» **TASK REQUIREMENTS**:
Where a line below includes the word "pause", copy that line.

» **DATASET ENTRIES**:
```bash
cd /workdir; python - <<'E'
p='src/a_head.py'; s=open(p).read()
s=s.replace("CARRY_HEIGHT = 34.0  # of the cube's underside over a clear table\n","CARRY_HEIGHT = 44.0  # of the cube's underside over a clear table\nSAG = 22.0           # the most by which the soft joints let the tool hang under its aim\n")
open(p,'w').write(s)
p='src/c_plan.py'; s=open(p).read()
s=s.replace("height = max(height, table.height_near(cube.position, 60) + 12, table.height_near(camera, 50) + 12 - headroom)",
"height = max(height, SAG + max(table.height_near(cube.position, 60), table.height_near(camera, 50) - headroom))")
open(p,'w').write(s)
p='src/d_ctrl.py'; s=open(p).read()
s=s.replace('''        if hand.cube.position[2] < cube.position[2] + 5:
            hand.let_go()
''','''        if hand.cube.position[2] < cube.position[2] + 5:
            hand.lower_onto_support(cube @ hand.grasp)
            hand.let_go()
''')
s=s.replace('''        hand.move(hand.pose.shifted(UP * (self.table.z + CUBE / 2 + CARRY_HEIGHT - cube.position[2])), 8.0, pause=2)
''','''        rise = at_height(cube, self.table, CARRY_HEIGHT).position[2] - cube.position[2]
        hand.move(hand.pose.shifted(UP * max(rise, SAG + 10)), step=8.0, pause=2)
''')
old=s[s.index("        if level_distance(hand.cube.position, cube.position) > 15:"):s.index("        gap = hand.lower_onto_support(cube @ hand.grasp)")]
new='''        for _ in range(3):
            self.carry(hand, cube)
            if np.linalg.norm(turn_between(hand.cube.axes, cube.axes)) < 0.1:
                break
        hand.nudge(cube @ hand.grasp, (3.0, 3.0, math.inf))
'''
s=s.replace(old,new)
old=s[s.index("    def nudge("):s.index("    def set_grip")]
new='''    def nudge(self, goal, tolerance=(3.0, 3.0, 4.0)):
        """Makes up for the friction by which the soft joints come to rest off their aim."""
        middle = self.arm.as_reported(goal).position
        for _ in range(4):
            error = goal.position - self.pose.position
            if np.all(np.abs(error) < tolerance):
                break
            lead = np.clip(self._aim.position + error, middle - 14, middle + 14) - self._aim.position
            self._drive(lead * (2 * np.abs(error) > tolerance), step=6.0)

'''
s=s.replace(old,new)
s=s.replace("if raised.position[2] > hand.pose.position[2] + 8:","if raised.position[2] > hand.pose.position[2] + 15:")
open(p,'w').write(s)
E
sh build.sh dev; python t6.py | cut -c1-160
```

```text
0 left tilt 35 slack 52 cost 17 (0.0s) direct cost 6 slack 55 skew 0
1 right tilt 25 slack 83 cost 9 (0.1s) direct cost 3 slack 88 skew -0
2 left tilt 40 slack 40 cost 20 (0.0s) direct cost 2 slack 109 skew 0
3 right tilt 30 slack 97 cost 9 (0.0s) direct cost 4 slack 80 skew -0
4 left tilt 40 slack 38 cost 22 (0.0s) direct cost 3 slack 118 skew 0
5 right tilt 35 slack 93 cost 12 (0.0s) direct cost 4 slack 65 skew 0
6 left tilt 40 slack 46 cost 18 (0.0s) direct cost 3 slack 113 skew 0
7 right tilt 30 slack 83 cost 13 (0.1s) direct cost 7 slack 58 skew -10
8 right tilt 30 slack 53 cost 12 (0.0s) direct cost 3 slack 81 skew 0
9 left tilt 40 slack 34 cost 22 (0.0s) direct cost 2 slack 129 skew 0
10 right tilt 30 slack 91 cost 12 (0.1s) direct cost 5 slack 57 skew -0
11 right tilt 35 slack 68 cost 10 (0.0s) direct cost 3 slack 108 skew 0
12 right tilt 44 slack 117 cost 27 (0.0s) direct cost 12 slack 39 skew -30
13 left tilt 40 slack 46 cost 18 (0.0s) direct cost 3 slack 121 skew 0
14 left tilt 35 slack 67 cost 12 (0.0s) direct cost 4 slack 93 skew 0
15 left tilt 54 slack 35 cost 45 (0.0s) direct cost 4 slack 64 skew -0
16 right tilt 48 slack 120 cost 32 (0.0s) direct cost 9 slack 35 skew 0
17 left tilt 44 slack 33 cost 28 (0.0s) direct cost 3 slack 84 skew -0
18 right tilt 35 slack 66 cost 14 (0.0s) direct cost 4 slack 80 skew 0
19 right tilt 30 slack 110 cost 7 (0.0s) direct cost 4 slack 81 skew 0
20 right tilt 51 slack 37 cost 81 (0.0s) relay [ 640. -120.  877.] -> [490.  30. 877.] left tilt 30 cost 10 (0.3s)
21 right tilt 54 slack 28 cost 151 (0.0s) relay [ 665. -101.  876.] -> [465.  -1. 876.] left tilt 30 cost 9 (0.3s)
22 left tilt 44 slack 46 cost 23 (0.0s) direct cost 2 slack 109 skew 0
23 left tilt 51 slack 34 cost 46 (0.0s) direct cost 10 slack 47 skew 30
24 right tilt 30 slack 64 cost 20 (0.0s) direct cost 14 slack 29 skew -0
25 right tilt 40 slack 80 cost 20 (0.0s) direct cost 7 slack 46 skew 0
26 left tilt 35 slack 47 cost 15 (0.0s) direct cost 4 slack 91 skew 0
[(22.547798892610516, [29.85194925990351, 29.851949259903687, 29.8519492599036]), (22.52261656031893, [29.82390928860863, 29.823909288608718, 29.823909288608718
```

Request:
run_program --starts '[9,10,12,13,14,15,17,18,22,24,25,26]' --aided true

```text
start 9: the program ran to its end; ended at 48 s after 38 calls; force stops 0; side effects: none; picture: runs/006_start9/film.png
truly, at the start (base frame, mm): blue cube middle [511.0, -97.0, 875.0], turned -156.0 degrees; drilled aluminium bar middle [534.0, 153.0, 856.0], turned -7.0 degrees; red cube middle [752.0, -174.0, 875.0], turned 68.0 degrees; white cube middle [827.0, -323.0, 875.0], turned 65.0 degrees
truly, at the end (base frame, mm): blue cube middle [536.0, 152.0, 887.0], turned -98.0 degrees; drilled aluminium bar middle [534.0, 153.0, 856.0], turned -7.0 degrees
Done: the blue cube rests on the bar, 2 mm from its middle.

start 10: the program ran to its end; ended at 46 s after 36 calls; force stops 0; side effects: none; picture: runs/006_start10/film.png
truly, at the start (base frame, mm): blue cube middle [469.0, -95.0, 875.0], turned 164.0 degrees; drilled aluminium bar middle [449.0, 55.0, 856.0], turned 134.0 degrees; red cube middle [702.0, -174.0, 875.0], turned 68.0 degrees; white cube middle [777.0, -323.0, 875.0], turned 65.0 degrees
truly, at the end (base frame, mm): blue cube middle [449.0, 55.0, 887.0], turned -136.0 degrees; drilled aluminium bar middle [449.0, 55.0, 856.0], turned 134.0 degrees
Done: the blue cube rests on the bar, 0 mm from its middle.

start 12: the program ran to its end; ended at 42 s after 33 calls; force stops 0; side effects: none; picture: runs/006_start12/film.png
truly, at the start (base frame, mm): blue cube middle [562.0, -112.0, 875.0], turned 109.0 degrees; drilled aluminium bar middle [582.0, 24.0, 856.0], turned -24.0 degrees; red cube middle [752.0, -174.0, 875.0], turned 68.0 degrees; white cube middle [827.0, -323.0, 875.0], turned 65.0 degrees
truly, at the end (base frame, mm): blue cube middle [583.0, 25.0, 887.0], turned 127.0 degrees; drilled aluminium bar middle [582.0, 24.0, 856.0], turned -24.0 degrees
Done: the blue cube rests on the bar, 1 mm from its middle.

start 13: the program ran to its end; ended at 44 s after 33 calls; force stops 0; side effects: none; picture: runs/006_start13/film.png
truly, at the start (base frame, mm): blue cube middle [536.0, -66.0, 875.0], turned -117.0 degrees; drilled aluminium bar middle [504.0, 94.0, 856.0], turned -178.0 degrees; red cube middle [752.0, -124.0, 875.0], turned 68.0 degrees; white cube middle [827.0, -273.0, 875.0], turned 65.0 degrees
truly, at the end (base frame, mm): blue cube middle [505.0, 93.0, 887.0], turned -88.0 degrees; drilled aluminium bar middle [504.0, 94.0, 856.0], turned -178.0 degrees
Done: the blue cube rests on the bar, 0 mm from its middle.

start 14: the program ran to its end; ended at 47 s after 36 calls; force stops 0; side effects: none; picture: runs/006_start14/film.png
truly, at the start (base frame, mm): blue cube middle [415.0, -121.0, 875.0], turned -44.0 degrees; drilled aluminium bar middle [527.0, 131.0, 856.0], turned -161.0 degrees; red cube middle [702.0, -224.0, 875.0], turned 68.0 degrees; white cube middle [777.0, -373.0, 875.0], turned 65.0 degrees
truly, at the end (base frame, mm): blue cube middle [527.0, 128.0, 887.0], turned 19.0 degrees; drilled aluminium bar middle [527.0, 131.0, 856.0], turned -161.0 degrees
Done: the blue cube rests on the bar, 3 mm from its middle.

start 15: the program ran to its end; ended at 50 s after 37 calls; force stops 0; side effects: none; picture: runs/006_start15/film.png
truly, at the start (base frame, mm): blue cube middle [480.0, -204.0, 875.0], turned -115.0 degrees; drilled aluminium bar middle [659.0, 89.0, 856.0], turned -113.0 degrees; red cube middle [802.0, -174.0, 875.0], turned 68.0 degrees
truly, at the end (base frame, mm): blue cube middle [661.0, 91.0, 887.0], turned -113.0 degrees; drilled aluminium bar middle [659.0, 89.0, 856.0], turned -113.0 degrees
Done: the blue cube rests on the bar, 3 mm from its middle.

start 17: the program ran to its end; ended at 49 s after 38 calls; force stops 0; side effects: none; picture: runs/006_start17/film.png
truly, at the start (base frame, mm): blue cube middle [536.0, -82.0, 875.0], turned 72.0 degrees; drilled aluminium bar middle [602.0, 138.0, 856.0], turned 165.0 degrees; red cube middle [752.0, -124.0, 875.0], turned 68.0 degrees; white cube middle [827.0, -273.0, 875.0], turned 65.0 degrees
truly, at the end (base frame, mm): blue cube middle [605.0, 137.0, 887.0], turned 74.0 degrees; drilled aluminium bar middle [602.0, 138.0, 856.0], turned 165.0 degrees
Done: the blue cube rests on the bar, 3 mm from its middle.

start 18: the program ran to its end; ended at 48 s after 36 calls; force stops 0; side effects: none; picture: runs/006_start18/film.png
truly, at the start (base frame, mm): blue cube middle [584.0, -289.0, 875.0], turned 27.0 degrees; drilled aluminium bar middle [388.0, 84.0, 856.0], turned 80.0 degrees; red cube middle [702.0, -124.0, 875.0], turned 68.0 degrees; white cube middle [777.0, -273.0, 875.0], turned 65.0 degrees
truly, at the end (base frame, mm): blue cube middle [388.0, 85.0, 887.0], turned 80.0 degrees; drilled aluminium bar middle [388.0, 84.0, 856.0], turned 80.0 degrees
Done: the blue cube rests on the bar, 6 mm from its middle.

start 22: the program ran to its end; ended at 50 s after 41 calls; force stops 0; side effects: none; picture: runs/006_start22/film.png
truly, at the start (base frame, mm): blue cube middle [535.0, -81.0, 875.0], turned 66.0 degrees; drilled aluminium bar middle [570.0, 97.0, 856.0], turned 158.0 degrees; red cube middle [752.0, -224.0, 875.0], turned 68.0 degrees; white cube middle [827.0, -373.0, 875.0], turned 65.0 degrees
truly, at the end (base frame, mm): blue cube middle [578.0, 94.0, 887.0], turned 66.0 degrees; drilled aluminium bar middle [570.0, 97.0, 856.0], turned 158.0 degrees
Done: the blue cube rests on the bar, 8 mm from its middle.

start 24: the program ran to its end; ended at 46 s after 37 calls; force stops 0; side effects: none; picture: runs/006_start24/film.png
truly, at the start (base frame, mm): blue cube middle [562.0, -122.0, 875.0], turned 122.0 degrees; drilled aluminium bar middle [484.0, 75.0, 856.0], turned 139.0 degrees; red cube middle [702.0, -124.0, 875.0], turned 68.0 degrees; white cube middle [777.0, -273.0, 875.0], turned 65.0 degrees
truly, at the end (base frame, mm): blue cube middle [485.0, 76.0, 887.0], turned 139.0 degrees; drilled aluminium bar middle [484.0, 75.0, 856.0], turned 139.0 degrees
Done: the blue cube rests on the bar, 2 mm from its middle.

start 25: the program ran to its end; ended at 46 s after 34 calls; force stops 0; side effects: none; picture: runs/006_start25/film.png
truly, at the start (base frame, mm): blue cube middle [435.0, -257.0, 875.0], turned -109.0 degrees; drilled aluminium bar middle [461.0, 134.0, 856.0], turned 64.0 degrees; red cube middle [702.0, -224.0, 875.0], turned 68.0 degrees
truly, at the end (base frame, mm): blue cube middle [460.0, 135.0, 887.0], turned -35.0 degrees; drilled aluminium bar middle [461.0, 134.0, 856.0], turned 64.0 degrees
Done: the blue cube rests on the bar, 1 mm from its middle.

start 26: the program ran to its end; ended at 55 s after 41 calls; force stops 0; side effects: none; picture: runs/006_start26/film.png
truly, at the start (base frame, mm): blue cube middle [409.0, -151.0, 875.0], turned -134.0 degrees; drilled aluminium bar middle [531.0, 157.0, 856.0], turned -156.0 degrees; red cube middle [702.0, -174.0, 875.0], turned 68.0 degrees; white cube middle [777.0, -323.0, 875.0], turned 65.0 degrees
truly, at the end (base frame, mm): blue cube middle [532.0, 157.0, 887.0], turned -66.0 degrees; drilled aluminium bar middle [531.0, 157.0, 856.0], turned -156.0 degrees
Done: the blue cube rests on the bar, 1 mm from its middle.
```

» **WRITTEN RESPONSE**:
s=s.replace('''        hand.move(hand.pose.shifted(UP * (self.table.z + CUBE / 2 + CARRY_HEIGHT - cube.position[2])), 8.0, pause=2)
        hand.move(hand.pose.shifted(UP * max(rise, SAG + 10)), step=8.0, pause=2)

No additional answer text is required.